Monday, June 23, 2014
Argue Plaza

Author(s): Xiaohui You

Discussant:

Determinants of healthcare expenditures in Australia: Testing the revised Newhouse conjecture on technological change effects

 

Albert A. Okunade (aokunade@memphis.edu) and Xiaohui You (xyou@memphis.edu)

Department of Economics, 450BB (The FCBE)

University of Memphis, Memphis, TN 38152 (USA)

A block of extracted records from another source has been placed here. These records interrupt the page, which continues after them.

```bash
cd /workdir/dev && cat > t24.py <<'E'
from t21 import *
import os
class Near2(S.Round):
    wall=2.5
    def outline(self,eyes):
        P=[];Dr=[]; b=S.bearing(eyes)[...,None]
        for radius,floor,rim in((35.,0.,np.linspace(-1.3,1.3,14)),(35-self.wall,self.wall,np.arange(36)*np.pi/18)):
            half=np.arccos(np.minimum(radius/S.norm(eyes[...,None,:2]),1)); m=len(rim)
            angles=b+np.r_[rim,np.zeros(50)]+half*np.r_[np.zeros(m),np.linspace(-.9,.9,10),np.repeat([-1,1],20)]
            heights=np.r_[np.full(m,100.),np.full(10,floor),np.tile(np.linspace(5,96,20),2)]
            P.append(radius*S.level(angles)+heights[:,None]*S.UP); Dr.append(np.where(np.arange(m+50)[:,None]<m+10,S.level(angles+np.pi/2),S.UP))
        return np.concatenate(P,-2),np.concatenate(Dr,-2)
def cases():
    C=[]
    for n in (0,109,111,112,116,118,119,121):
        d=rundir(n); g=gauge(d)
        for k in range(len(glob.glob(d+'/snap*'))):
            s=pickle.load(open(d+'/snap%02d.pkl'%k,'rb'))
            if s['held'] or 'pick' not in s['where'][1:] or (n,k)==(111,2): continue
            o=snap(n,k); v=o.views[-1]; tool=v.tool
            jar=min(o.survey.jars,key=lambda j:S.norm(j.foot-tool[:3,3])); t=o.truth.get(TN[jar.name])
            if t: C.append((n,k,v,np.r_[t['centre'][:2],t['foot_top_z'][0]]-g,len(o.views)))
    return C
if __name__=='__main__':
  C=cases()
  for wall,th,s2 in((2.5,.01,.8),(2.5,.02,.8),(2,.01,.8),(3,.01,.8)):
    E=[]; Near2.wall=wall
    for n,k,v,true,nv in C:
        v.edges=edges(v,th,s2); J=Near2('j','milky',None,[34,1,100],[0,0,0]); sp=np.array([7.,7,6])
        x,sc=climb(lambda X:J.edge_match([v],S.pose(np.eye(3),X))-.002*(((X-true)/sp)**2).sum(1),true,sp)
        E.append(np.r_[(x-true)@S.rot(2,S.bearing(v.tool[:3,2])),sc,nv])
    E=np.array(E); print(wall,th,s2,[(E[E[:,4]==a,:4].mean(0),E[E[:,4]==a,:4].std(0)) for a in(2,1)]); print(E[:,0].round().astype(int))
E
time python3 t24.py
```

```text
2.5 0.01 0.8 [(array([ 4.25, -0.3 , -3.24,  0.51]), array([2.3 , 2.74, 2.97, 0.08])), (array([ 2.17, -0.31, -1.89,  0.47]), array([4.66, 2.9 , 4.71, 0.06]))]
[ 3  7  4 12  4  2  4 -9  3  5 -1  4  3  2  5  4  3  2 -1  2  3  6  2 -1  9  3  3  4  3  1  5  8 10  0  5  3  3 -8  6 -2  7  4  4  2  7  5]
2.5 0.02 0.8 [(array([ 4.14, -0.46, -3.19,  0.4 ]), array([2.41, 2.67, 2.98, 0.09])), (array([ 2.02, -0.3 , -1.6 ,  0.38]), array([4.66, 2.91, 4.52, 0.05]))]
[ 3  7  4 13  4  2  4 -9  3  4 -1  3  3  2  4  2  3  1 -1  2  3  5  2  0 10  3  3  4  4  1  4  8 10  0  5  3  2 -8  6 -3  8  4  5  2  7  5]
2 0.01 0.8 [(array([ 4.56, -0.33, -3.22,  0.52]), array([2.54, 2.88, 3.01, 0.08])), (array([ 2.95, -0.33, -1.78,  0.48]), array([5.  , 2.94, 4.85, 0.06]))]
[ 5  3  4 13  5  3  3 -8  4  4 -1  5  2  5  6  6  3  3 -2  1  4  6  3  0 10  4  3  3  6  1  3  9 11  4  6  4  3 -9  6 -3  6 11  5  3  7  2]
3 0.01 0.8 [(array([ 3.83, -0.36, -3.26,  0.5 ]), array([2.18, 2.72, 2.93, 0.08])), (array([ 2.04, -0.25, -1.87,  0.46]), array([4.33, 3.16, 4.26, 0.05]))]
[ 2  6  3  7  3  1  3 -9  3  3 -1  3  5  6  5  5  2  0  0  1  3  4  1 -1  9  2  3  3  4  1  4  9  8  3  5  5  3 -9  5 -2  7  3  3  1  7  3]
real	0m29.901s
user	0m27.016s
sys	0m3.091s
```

Paper proposed for presentation at the 5th Biennial Conference of the American Society of Health Economists (ASHEcon).

Abstract

The income and technology change effects on health care expenditure growths have long been a central interest in health care economics and policy studies.  Conceptual measures of medical technologies remain complex. Health care expenditure (HCE) researchers have used use the residual components approach or explicit technological proxies. Since Newhouse (1977, 1992), researchers model the determinants of HCE as dependent on major drivers, such as, income, insurance, age, etc. Our current study of HCE in Australia is based on unit root and cointegration tests (rules our spurious regression estimates) uses 1971-2011 macroeconomic data series and applies both the residual components method and the technology proxies approach to quantify the effects of technological changes and income on aggregate HCE. Our study is novel in that we investigate several alternative technology change proxies (input and output measures), including economy-wide R&D expenditures (capturing spillover effects), hospital sector R&D, physicians, mortality rate, and a technology index based on medical devices. Our results suggest that health care in Australia is a normal good and a technical necessity with the income elasticity, in the 0.19 - 0.85 depending on the model. The estimated technology effects of HCE, particularly those  using alternative technology proxy measures and the Johansen-Juselius co-integration procedure, are in the 0.30 – 0.35 range (different from the 0.50 – 0.75 range for the US in the seminal paper by Newhouse) is close to the 0.24 – 0.48 range in the revised Newhouse (2013) study based on the US health care expenditure data. Implications of these findings are given in the context of medical technologies as a global sector.